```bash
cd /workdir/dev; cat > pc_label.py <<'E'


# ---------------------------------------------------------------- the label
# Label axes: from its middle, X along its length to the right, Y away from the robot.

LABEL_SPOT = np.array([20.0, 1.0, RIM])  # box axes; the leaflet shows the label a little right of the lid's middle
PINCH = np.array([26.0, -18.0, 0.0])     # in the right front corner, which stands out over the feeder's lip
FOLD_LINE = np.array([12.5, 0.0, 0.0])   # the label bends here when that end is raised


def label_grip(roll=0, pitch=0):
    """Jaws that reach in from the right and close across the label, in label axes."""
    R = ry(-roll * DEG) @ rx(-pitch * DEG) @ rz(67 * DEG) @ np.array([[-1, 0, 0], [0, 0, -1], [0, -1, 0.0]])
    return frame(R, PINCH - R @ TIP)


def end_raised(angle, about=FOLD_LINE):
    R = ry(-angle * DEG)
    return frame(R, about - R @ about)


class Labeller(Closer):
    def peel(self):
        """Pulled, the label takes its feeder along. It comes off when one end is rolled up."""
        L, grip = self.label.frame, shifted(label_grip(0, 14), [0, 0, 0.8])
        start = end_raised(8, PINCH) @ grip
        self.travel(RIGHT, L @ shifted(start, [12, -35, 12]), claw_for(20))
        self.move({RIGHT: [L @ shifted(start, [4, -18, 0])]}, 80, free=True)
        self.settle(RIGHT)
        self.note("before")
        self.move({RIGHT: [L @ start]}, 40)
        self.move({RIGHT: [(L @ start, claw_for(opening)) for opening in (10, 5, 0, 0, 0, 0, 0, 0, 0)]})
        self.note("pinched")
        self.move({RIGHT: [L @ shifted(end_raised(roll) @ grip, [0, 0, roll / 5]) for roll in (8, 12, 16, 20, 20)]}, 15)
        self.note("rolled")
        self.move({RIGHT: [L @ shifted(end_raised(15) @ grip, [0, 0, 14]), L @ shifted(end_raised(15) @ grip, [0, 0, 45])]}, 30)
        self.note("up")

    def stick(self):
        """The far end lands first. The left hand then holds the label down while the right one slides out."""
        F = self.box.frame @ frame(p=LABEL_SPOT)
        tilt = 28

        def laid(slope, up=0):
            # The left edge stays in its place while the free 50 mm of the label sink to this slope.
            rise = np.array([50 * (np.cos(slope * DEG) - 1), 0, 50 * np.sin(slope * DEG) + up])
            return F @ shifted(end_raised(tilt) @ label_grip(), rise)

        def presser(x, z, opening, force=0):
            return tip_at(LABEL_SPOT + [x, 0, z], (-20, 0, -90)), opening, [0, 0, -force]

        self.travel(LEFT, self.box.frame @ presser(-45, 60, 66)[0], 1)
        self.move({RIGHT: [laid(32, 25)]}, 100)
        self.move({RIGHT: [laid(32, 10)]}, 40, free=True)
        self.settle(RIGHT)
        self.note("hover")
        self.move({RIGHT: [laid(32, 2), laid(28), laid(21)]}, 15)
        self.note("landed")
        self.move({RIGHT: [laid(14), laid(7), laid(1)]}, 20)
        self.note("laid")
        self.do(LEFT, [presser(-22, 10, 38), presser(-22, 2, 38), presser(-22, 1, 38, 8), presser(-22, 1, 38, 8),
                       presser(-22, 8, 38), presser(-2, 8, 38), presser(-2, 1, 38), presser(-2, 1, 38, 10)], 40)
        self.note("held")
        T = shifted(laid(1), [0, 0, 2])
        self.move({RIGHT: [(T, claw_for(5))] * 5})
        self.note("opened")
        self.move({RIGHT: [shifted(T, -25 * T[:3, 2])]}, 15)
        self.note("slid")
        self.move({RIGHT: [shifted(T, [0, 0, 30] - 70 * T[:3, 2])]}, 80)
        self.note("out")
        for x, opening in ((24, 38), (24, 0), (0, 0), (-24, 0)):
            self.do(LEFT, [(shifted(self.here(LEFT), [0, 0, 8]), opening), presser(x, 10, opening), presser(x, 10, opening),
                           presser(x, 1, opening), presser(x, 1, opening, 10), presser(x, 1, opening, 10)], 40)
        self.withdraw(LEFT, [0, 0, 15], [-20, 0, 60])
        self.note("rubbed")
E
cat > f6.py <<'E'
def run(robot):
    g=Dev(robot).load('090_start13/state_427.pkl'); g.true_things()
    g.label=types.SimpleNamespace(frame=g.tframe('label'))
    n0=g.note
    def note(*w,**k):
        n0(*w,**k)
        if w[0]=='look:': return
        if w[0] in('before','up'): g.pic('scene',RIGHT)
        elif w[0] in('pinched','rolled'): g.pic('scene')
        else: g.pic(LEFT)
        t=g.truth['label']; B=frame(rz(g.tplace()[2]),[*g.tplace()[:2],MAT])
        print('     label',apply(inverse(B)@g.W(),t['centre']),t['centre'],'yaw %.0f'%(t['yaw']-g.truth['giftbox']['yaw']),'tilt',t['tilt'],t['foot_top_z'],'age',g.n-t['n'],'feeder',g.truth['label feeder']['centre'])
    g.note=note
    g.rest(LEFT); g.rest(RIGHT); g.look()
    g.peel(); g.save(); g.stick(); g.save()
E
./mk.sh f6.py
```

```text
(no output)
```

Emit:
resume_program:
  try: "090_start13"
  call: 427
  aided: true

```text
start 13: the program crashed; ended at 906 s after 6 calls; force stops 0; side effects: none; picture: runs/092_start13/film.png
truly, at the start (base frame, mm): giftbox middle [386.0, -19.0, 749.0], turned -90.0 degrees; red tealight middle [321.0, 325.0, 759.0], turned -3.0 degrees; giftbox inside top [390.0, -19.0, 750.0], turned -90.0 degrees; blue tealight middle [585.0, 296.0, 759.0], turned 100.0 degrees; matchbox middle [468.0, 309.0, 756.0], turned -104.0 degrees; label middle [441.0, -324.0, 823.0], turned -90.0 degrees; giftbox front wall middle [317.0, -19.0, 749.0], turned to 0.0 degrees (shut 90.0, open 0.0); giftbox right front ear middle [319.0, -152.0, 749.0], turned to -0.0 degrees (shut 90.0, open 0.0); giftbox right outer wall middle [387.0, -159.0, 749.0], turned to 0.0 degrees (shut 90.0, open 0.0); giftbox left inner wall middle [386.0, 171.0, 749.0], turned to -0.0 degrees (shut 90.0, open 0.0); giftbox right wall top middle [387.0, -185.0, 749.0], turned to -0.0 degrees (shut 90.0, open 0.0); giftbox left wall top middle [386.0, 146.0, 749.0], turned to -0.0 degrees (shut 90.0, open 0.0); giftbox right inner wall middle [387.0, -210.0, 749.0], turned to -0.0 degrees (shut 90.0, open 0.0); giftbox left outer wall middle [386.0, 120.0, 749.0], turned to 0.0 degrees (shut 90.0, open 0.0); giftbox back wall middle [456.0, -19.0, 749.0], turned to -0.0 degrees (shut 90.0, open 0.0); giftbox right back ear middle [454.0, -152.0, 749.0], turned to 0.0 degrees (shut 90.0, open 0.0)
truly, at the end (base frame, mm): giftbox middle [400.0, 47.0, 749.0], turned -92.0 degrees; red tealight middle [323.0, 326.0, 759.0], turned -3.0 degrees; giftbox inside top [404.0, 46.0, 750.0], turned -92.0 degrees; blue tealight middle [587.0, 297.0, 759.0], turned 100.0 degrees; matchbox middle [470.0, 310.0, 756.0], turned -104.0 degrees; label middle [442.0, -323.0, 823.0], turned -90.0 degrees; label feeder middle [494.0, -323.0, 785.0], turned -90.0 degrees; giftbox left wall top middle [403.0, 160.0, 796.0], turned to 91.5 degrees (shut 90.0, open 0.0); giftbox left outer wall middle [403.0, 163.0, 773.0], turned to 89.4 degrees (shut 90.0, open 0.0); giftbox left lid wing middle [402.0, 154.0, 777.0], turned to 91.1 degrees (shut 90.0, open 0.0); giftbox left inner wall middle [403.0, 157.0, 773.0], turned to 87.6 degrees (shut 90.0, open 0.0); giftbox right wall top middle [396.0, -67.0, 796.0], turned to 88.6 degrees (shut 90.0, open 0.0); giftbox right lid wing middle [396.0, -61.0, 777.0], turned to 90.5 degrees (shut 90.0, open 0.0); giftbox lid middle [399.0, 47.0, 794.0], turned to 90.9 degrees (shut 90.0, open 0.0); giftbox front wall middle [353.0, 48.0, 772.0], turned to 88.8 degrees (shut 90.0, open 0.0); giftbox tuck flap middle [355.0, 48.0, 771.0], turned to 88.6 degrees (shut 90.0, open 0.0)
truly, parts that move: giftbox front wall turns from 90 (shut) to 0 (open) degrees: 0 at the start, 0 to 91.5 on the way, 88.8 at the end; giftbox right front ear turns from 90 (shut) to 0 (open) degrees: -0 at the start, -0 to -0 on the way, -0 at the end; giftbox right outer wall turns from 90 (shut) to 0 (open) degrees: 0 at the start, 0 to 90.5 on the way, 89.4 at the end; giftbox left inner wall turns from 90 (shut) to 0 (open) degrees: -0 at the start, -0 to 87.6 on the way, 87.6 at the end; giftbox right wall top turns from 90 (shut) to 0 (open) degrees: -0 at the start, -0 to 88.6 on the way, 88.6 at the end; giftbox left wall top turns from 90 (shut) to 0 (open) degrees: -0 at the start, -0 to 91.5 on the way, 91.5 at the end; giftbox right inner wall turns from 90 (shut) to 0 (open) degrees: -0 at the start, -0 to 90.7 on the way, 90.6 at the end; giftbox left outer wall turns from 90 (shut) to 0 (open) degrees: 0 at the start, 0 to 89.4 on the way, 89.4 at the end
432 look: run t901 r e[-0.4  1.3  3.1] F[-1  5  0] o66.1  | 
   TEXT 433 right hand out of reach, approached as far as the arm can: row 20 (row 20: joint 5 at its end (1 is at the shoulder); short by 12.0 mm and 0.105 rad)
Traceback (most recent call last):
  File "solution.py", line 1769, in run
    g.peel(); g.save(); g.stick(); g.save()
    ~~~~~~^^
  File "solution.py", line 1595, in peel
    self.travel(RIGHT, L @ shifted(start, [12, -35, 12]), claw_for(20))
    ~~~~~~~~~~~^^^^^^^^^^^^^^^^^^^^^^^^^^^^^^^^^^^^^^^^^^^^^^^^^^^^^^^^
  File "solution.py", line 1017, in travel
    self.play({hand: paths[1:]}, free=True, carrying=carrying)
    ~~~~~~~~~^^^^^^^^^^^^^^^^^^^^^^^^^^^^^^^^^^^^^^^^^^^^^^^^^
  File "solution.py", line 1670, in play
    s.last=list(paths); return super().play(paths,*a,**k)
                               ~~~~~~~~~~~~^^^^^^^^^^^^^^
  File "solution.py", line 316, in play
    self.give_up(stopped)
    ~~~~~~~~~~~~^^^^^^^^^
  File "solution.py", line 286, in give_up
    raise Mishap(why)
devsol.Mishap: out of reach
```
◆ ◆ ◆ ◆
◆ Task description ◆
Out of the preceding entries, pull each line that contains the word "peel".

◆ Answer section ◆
    def peel(self):
    g.peel(); g.save(); g.stick(); g.save()
    g.peel(); g.save(); g.stick(); g.save()
  File "solution.py", line 1595, in peel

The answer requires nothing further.